Committee advances competing proposals to redraw Maricopa County boundaries and create new counties
Summary
Two competing proposals to redraw Maricopa County — one creating three new counties and one transferring parts of Maricopa into existing neighboring counties — were advanced by the committee after extended debate about population, costs and transition logistics.
The Senate Government Committee advanced two competing bills that would change Maricopa County’s boundaries and governance. SB 1101 would create three new counties from portions of Maricopa; SB 1100 would transfer parts of Maricopa to adjacent counties (Pinal, La Paz, Yavapai, Yuma and Gila under the proposal). The committee adopted a sponsor amendment to SB 1101 (a date change) and subsequently gave both bills due‑pass recommendations by recorded votes of 4 ayes and 3 nos.
Sponsor rationale: The sponsor argued at length that Maricopa County is disproportionately large — the committee record cites a current Maricopa population of roughly 4.7 million (about 65% of the state) and projected growth that could put the county at 7.5 million in 30 years if current trends continue — and said the state needs more representative, local governance. The sponsor presented maps showing two approaches: (1) SB 1101’s option to carve Maricopa into a smaller Maricopa plus three new counties (named in the sponsor’s materials as Odom, Mogollon and Hohokam in the sponsor’s map) and (2) SB 1100’s approach to have adjacent counties absorb sections of Maricopa by “clawing in.”
Opponents’ concerns: Committee members and others raised several practical concerns. Senator Cooney and others flagged potential costs (committee references included an estimate cited by Maricopa County of roughly $155 million for reconfiguration), legal and operational issues (superior‑court judges must reside in the county they serve, special taxing district continuity, community college governance), and the risk that increased distances to county seats could reduce public participation. Members also questioned whether adjacent counties had been consulted and whether the resulting counties would have sustainable tax bases to support service levels.
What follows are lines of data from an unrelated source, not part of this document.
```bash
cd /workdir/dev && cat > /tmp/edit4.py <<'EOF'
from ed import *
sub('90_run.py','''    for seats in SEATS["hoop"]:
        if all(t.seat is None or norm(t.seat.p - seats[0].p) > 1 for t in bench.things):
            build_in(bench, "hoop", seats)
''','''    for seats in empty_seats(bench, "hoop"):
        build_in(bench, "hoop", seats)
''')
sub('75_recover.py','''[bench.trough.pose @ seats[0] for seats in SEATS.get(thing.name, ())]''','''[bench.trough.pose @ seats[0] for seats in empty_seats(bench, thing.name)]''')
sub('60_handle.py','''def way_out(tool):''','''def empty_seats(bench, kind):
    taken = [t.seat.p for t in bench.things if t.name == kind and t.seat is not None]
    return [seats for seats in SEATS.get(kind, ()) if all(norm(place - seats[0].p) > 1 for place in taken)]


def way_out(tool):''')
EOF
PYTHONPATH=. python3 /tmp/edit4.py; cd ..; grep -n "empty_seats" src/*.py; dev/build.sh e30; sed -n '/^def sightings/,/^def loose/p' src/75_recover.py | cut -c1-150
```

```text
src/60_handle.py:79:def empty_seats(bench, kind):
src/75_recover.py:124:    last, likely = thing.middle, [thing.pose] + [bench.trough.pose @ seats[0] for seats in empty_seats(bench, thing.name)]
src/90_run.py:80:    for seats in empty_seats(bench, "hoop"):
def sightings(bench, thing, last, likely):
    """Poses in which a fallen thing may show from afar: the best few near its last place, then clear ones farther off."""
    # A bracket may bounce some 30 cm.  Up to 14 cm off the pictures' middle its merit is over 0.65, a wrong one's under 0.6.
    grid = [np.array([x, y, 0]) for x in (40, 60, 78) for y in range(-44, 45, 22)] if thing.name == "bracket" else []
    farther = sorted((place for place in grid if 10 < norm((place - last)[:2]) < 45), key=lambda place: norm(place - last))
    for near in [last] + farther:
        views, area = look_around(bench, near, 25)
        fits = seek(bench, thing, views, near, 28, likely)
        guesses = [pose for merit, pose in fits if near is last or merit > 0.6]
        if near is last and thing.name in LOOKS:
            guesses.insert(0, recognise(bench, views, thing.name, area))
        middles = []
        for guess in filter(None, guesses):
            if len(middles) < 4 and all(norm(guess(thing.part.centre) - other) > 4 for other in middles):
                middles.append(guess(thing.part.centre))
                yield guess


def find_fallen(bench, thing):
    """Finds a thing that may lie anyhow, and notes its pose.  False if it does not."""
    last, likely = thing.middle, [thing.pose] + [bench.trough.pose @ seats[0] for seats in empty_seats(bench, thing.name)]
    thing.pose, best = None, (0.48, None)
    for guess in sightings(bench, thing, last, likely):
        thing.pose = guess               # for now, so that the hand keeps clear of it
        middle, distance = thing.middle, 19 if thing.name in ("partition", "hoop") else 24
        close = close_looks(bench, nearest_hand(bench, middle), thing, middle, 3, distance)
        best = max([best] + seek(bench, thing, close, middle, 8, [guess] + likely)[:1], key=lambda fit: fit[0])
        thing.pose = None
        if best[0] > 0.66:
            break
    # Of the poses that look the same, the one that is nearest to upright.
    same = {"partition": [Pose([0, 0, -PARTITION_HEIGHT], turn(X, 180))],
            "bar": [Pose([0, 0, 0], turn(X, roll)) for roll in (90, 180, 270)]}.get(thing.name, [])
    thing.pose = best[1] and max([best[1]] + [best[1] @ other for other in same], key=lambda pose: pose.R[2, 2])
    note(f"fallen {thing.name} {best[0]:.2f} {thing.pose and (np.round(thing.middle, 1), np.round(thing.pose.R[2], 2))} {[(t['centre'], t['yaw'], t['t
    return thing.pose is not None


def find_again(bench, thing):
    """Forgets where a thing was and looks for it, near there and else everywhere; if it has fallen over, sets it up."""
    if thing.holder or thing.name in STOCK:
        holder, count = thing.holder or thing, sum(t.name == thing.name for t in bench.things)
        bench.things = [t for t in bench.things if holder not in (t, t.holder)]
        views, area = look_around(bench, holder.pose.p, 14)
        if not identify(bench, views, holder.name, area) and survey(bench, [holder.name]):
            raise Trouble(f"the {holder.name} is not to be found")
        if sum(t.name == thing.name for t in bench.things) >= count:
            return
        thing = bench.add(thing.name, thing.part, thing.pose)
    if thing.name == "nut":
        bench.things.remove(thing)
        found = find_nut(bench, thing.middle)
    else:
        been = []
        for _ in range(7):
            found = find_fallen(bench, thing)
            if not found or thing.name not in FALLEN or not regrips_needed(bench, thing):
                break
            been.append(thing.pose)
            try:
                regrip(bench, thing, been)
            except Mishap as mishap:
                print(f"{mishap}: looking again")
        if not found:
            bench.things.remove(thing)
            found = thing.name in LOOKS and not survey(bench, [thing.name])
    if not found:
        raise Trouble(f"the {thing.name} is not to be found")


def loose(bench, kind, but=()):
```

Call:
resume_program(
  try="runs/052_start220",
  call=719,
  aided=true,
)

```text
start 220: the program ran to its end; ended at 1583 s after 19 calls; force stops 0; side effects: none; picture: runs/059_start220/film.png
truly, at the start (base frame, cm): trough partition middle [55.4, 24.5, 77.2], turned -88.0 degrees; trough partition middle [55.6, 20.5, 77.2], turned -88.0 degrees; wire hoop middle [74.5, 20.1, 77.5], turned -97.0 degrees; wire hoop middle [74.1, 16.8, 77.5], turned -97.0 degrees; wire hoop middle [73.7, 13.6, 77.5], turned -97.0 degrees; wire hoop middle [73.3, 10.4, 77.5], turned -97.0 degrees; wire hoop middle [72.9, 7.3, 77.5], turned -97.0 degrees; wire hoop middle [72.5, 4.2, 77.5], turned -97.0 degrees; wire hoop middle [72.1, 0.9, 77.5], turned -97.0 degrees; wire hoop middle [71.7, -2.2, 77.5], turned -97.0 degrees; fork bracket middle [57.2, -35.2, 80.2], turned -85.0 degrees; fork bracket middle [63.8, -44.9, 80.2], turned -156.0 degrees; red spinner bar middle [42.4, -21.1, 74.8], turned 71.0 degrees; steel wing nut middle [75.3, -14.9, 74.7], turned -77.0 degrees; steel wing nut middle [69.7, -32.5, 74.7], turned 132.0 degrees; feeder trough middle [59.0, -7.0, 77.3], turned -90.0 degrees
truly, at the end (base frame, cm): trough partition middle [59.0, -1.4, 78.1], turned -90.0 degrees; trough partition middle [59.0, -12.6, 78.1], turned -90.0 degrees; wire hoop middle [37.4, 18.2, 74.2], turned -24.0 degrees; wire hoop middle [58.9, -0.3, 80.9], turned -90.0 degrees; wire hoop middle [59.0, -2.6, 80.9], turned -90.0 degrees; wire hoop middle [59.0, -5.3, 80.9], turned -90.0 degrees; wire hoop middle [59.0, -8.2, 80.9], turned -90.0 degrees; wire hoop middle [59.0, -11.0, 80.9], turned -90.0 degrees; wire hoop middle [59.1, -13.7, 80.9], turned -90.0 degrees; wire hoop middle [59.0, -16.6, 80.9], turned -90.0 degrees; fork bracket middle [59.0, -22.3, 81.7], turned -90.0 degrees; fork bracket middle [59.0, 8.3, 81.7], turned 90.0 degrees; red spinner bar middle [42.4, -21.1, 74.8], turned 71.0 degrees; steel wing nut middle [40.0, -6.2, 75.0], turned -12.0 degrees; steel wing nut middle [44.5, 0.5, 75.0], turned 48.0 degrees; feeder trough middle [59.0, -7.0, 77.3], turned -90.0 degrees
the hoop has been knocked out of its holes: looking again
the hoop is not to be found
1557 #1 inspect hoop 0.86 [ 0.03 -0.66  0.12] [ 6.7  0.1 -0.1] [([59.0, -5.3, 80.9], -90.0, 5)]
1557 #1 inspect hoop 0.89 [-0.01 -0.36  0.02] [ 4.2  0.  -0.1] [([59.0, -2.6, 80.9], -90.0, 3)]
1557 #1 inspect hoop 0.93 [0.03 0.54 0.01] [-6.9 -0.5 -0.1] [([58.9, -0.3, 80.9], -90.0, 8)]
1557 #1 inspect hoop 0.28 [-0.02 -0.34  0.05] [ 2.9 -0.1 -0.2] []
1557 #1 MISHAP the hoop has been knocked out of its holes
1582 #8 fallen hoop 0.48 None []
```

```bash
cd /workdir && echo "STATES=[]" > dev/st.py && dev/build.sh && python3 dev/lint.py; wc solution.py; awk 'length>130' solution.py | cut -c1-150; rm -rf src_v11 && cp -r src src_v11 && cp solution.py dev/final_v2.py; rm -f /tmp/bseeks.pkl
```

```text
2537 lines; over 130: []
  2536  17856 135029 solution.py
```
Sponsor response and implementation pathways: The sponsor said the bills include transition provisions (SB 1101 contains a multi‑year transition period and intercounty oversight board in the draft) and suggested runways and intergovernmental agreements (IGAs) could smooth the transition for shared services, special taxing districts and community colleges. The sponsor also argued that option 2 (boundary transfers to adjacent counties) would require less new infrastructure because existing county facilities and staff could serve transferred areas.
Committee action: The committee adopted the six‑page Hoffman amendment to SB 1101 (a drafting change to an implementation date) and then advanced SB 1101 as amended by a 4–3 vote. SB 1100 also advanced 4–3. The sponsor said these bills are intended to begin a longer public and legislative conversation; she acknowledged significant implementation work would be required and that the current governor would likely not sign them in the present term.
What’s next: Both bills will proceed to subsequent legislative consideration. Key follow‑up topics for staff and stakeholders include transition costs, IGAs for shared services and special districts, impacts on judicial residency and election timing for new county offices.